Great user experience isn't just in the trappings - Kindle vs iPad as dead tree book replacement.

how Kindles replicate physical books is very subtle. Kindles do not rely on material aesthetics in quite the same way many skeuomorphs do. The design is underpinned by typographic and layout conventions (e.g., position of page numbers, chapter name and so on) allowing the aesthetics of the UI page to recede for the reader to become immersed in the author’s word. This is a quality any good book designer will tell you the design of a book should facilitate: uninhabited reading.

Unfortunately, the iPad book app doesn’t achieve this level of sophistication. It’s much more theatrical (as someone probably felt the need to take advantage of that fantastic color screen). The app employs elements like an overly-rendered paper texture and a faux page turn animation, which make it difficult to become quite as immersed in the prose of an author as the Kindle’s eInk design allows.

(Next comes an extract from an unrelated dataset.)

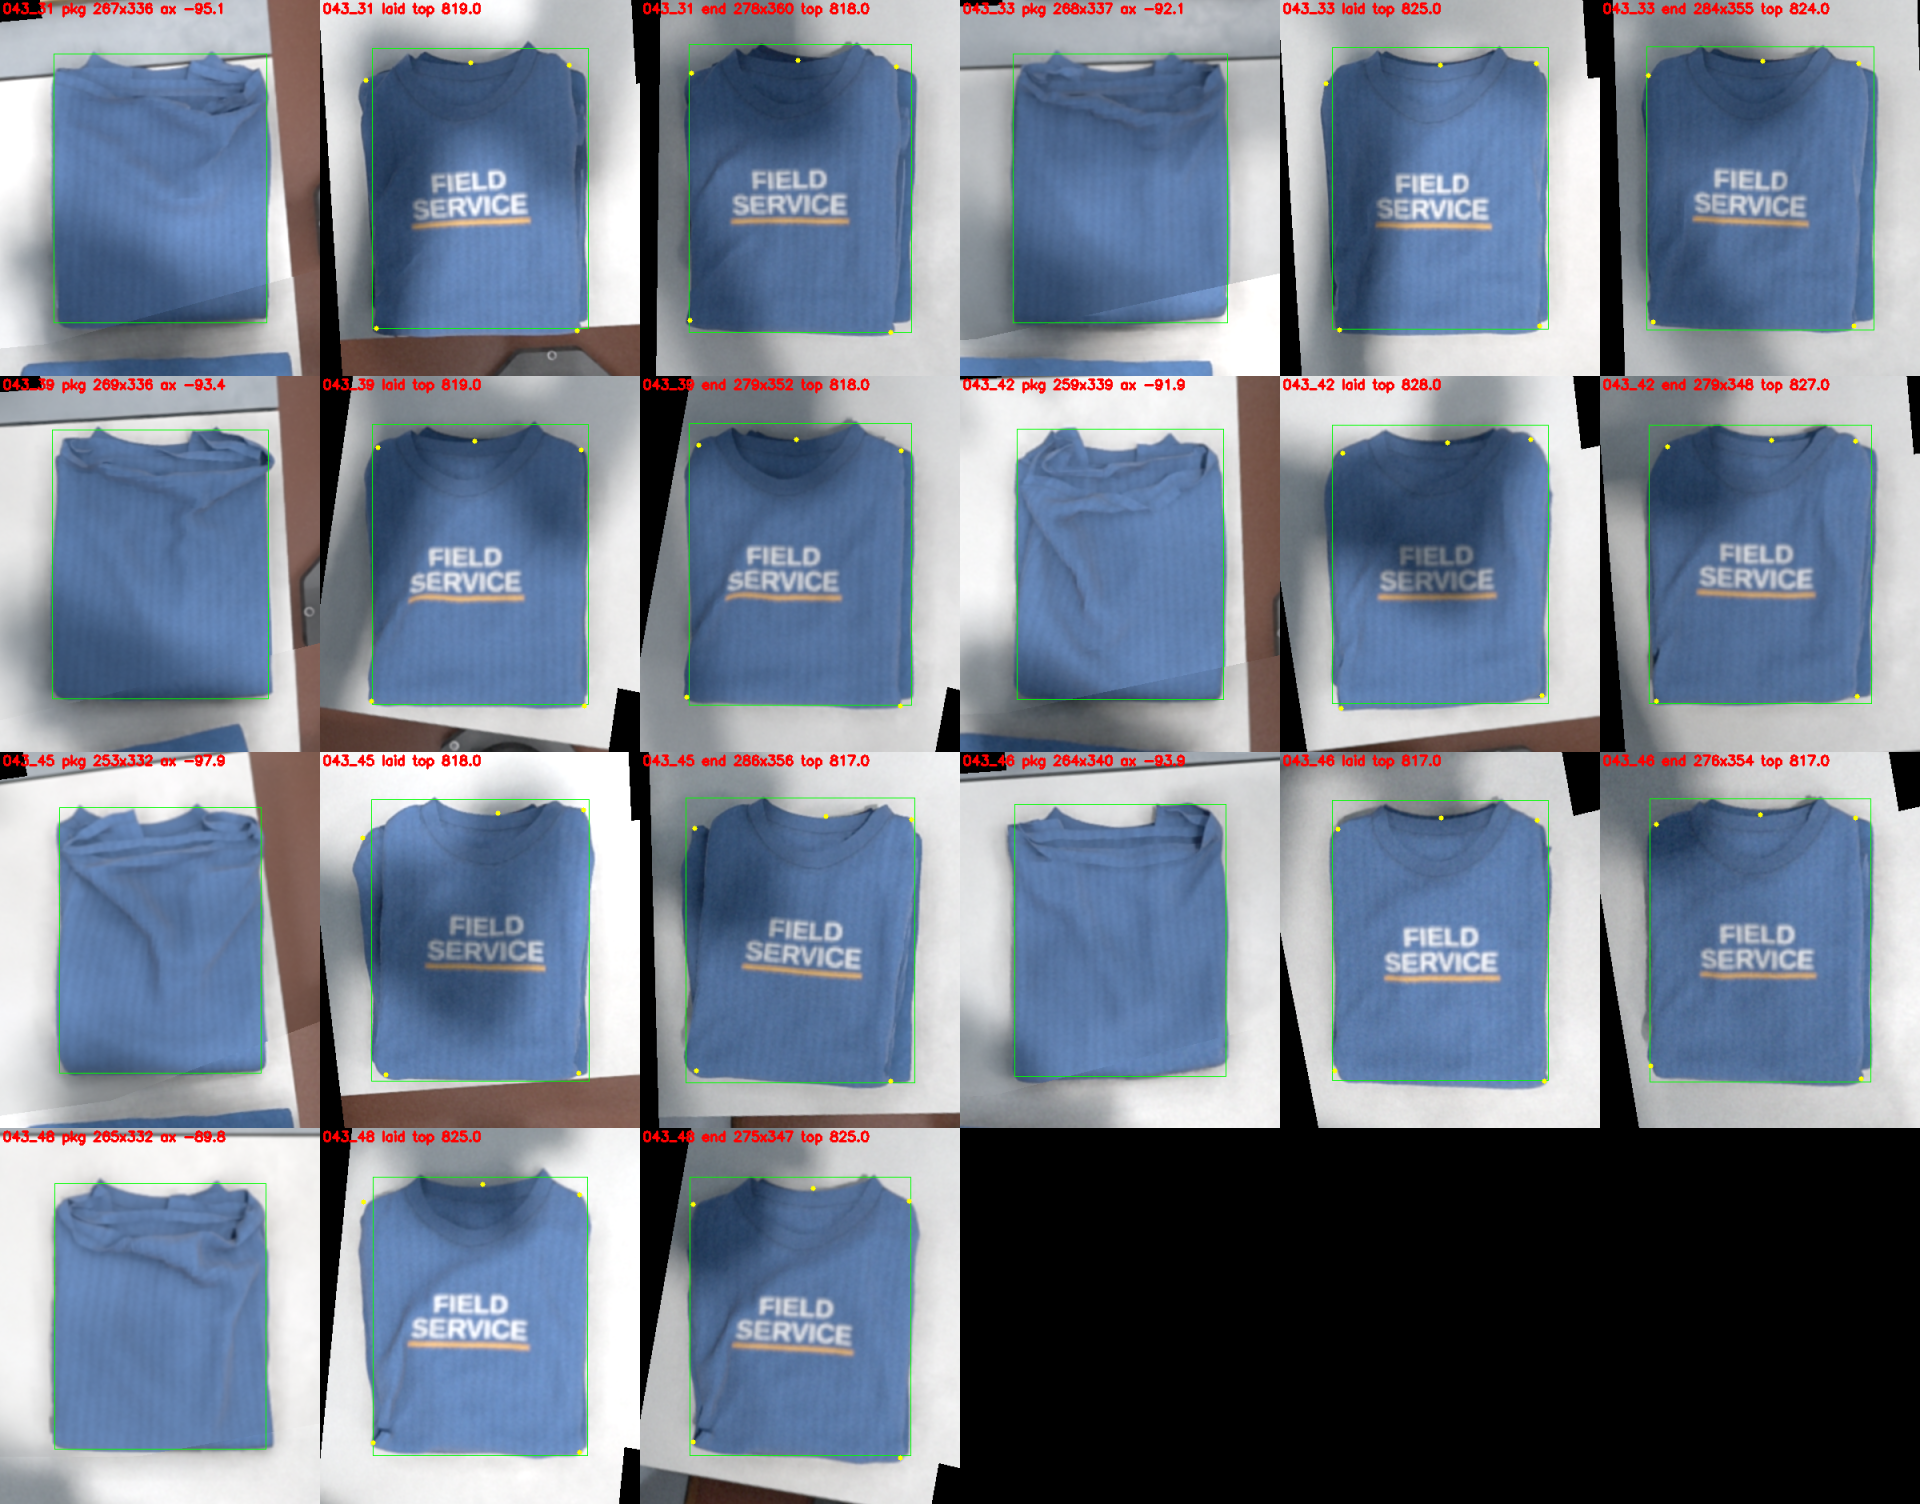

In many ways, the iPad book app was designed to look like a book, whereas the Kindle was designed to feel like a book.

Very good points that relate to more than just Kindle vs iPad design. Too many 'brilliant' and 'cutting-edge' designs sacrifice users' goals and purposes at the altar of looking good over being good for those using them.

I'm not sure this writer understands the purpose and function of wireframes.

Wouldn't it be nice to create prettier, more detailed versions of wireframes that can include all sorts of fancy icons, buttons and placeholders? With the Layout Lab's Web + Mobile UI PSD Bundle, you can do exactly that. Even better, you can work right in Photoshop.

And in answer? No, no I would not like prettier, more detailed wireframes with fancy icons and whatever else prettified is in there.

Where I'm concerned, as long as information is conveyed clearly, the uglier and more unpolished-looking the better when it comes to wireframes. ._.

How not to use Helvetica Neue "Lighter"

Oh my eyes. Best (or is that worst) part is, the use of Helvetica Neue "Lighter" (not even the actual Helvetica Neue Light) was obviously intentional. Whoever designed this thought it was a good idea to make it look like this.

And they couldn't even get the implementation of their terrible idea right by using @font-face. Helvetica Neue doesn't come with the OS you know... If you really want it to look like that, so much so that you make it integral to your design and sit it on top of your font stack, then license the font.

Considering the client, one would think there's enough money for that.

P.S. If you don't have Helvetica Neue Light installed on your computer, thank your lucky stars, you'll actually be able to read the page.